How did the Red Planet get all of its clouds? CU Boulder researchers may have discovered the secret: just add meteors.
Astronomers have long observed clouds in Mars’ middle atmosphere, which begins about 18 miles (30 kilometers) above the surface, but have struggled to explain how they formed.
Now, a new study, which will be published on June 17 in the journal Nature Geoscience, examines those wispy accumulations and suggests that they owe their existence to a phenomenon called “meteoric smoke”–essentially, the icy dust created by space debris slamming into the planet’s atmosphere.
The findings are a good reminder that planets and their weather patterns aren’t isolated from the solar systems around them.
“We’re used to thinking of Earth, Mars and other bodies as these really self-contained planets that determine their own climates,” said Victoria Hartwick, a graduate student in the Department of Atmospheric and Ocean Sciences (ATOC) and lead author of the new study. “But climate isn’t independent of the surrounding solar system.”
The research, which included co-authors Brian Toon at CU Boulder and Nicholas Heavens at Hampton University in Virginia, hangs on a basic fact about clouds: They don’t come out of nowhere.
“Clouds don’t just form on their own,” said Hartwick, also of the Laboratory for Atmospheric and Space Physics at CU Boulder. “They need something that they can condense onto.”
On Earth, for example, low-lying clouds begin life as tiny grains of sea salt or dust blown high into the air. Water molecules clump around these particles, becoming bigger and bigger until they form the large puffs that you can see from the ground.
But, as far as scientists can tell, those sorts of cloud seeds don’t exist in Mars’ middle atmosphere, Hartwick said.
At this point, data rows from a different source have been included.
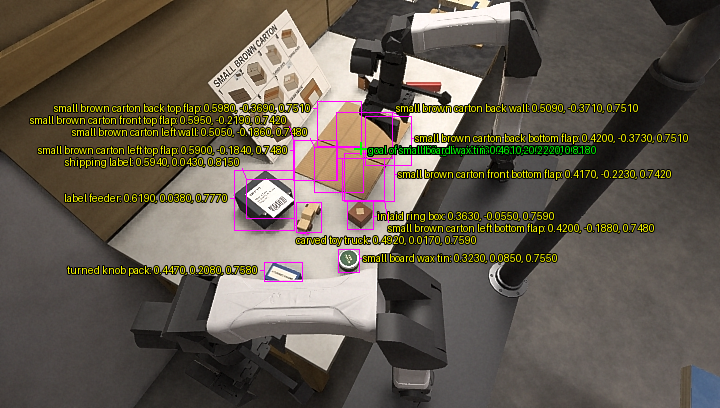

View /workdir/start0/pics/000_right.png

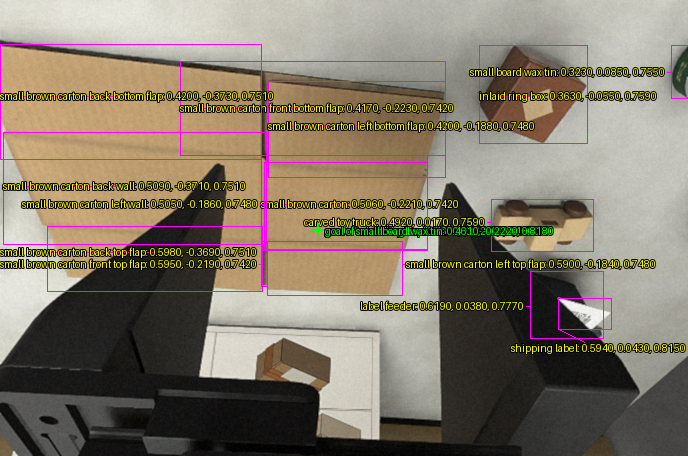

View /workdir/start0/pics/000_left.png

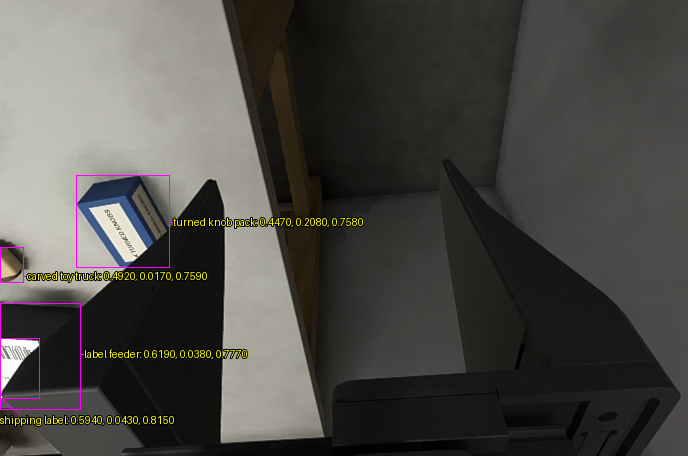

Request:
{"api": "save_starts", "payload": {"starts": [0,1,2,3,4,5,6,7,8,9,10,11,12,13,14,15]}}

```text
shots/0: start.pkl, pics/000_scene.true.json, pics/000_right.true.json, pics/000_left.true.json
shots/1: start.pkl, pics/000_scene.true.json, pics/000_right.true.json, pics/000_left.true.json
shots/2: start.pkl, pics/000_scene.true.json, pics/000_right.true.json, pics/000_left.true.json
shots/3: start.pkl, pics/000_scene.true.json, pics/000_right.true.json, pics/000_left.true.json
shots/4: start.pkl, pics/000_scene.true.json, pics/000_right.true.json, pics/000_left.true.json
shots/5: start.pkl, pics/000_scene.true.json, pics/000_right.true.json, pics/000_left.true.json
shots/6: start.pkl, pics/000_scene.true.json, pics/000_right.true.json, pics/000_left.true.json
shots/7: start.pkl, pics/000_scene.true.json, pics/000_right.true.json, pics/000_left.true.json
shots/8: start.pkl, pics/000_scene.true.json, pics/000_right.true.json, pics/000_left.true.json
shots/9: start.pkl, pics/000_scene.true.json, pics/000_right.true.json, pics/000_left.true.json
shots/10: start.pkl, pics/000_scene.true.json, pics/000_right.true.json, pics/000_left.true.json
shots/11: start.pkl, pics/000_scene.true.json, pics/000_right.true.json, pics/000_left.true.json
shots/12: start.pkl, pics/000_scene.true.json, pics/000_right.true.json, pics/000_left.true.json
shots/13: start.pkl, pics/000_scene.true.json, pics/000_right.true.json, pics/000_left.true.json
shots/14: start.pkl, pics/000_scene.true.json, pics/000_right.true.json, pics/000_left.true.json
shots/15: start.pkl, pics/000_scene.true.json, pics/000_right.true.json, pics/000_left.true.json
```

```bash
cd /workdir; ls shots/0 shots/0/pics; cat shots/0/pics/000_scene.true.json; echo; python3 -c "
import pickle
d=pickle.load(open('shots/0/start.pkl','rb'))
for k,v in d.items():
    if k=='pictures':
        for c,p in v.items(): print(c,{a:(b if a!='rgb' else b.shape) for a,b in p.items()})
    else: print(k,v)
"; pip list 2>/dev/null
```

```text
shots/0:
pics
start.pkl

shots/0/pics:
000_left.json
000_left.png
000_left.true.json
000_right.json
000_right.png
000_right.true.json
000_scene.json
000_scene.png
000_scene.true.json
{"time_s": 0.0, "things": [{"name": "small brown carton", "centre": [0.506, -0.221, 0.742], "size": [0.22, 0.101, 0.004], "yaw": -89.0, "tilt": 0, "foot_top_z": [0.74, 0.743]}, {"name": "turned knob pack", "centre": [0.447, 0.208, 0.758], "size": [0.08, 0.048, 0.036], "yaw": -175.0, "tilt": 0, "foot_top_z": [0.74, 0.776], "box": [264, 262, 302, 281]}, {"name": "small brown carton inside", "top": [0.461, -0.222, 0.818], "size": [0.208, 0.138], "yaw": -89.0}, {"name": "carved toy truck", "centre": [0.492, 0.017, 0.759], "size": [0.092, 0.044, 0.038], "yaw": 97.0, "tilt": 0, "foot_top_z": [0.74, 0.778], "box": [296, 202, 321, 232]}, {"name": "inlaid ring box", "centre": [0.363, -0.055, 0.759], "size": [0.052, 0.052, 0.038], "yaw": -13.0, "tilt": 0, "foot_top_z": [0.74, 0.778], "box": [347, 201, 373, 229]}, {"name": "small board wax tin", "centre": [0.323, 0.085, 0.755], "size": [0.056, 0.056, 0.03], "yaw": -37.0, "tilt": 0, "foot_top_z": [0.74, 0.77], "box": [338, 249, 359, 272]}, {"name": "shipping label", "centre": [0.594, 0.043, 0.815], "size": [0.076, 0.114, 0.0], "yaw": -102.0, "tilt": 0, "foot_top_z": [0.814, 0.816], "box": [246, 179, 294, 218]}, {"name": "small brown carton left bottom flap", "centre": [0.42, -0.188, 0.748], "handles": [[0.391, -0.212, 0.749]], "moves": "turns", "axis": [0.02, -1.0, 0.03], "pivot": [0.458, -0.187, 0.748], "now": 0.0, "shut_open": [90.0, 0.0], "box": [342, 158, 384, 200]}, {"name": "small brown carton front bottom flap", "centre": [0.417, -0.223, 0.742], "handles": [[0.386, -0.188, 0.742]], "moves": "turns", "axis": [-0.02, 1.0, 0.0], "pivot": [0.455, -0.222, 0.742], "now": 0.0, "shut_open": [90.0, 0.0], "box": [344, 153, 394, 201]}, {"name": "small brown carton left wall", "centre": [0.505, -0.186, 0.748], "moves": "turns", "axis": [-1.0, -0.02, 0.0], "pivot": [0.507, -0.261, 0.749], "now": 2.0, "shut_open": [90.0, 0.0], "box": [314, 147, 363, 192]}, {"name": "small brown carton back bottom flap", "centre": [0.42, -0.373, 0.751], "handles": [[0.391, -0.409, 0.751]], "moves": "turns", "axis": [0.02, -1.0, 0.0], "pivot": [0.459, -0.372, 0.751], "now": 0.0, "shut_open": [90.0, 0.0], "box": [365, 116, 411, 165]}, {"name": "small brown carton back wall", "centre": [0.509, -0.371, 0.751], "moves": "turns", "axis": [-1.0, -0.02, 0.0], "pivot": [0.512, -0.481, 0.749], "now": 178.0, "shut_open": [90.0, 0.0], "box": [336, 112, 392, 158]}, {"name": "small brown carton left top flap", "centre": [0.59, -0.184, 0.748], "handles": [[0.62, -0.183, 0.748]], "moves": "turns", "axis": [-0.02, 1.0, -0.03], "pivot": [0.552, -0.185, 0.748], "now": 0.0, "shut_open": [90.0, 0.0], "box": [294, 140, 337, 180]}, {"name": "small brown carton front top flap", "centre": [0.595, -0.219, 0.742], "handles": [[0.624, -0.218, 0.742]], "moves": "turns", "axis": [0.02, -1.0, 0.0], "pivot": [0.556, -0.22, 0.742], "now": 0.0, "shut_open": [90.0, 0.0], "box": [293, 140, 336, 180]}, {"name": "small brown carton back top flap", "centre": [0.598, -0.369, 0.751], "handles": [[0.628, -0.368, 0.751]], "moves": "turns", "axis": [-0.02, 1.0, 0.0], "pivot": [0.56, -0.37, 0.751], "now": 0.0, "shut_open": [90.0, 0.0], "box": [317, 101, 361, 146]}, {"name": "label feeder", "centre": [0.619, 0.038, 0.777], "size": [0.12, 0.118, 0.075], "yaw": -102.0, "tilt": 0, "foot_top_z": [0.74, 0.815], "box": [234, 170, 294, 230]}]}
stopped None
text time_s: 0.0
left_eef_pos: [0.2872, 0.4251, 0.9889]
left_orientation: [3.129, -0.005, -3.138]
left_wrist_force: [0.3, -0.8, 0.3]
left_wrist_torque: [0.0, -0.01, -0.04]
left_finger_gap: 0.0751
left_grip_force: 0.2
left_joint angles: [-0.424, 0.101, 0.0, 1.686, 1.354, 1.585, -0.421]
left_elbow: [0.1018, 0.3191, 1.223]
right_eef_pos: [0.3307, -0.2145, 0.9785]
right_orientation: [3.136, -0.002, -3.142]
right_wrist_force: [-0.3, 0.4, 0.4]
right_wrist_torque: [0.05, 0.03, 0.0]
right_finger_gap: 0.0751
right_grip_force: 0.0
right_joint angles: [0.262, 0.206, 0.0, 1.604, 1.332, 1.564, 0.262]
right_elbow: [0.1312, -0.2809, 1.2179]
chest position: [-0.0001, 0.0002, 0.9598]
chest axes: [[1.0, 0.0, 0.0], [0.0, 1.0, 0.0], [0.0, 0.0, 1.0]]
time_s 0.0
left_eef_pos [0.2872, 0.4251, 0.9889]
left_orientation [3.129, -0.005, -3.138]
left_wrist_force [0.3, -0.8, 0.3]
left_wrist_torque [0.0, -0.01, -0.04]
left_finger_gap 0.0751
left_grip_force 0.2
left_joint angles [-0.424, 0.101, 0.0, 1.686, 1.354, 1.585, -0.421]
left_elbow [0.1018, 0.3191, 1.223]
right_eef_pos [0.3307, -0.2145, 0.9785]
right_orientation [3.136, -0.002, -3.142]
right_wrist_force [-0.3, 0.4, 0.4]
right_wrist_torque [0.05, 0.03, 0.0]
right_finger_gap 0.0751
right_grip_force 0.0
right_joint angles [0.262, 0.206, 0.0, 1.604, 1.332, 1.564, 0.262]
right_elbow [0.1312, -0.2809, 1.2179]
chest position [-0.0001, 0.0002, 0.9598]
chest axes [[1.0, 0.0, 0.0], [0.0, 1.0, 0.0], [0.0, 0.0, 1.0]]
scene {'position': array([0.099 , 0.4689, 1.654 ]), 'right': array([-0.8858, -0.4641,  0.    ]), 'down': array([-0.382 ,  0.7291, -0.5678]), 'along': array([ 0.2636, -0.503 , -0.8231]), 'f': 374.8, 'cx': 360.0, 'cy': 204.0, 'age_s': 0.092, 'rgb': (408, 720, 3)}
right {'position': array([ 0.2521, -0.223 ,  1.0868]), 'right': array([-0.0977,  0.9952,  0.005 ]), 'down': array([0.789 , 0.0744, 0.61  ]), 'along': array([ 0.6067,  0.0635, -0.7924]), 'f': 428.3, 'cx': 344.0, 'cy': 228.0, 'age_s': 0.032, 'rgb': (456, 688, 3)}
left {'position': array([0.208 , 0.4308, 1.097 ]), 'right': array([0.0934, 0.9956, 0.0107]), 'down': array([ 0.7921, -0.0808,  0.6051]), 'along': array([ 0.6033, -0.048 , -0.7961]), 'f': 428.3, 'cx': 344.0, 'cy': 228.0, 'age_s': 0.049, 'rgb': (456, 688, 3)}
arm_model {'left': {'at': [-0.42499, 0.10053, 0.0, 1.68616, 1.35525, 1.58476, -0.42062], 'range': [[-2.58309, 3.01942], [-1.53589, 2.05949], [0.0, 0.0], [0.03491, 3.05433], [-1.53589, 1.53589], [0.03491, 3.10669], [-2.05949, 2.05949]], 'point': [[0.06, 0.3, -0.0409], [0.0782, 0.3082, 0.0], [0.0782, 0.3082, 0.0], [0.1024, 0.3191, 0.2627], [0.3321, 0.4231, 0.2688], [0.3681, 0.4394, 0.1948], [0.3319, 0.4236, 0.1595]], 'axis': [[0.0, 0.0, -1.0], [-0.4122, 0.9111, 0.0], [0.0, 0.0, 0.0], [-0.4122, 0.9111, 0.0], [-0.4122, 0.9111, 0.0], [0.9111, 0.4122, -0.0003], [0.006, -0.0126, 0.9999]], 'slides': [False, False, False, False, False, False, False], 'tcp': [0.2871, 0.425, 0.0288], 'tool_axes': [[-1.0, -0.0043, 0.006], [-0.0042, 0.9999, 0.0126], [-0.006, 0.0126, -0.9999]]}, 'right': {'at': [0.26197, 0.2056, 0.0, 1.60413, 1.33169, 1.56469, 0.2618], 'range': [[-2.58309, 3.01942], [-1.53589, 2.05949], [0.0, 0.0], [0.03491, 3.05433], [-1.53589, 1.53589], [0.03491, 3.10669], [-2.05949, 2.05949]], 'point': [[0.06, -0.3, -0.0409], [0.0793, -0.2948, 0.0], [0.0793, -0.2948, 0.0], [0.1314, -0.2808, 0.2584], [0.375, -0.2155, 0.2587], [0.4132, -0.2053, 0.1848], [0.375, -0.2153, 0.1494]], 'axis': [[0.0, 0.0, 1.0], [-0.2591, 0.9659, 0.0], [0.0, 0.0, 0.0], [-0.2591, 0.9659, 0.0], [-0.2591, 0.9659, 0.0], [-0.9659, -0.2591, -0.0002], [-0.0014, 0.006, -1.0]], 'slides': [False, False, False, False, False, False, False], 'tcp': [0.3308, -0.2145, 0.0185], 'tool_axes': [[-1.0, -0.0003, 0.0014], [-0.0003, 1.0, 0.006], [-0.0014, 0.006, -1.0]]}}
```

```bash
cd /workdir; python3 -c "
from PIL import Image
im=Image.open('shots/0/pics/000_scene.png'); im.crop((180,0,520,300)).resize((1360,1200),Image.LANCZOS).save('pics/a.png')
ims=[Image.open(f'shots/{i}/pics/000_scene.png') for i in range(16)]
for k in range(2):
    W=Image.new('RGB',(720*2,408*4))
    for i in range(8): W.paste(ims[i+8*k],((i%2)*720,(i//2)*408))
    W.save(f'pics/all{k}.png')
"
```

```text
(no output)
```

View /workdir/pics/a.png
And that’s what led her and her colleagues to meteors.
Hartwick explained that about two to three tons of space debris crash into Mars every day on average. And as those meteors rip apart in the planet’s atmosphere, they inject a huge volume of dust into the air.
To find out if such smoke would be enough to give rise to Mars’ mysterious clouds, Hartwick’s team turned to massive computer simulations that attempt to mimic the flows and turbulence of the planet’s atmosphere.
And sure enough, when they included meteors in their calculations, clouds appeared.
“Our model couldn’t form clouds at these altitudes before,” Hartwick said. “But now, they’re all there, and they seem to be in all the right places.”
The idea might not be as outlandish as it sounds, she added. Research has shown that similar interplanetary schmutz may help to seed clouds near Earth’s poles.
But she also says that you shouldn’t expect to see gigantic thunderheads forming above the surface of Mars anytime soon. The clouds her team studied were much more like bits of cotton candy than the clouds Earthlings are used to.
“But just because they’re thin and you can’t really see them doesn’t mean they can’t have an effect on the dynamics of the climate,” Hartwick said.
The researchers’ simulations, for example, showed that middle atmosphere clouds could have a large impact on the Martian climate. Depending on where the team looked, those clouds could cause temperatures at high altitudes to swing up or down by as much as 18 degrees Fahrenheit (10 degrees Celsius).
And that climactic impact is what gets Brian Toon, a professor in ATOC, excited. He said that the team’s findings on modern-day Martian clouds may also help to reveal the planet’s past evolution and how it once managed to support liquid water at its surface.
“More and more climate models are finding that the ancient climate of Mars, when rivers were flowing across its surface and life might have originated, was warmed by high altitude clouds,” Toon said. “It is likely that this discovery will become a major part of that idea for warming Mars.”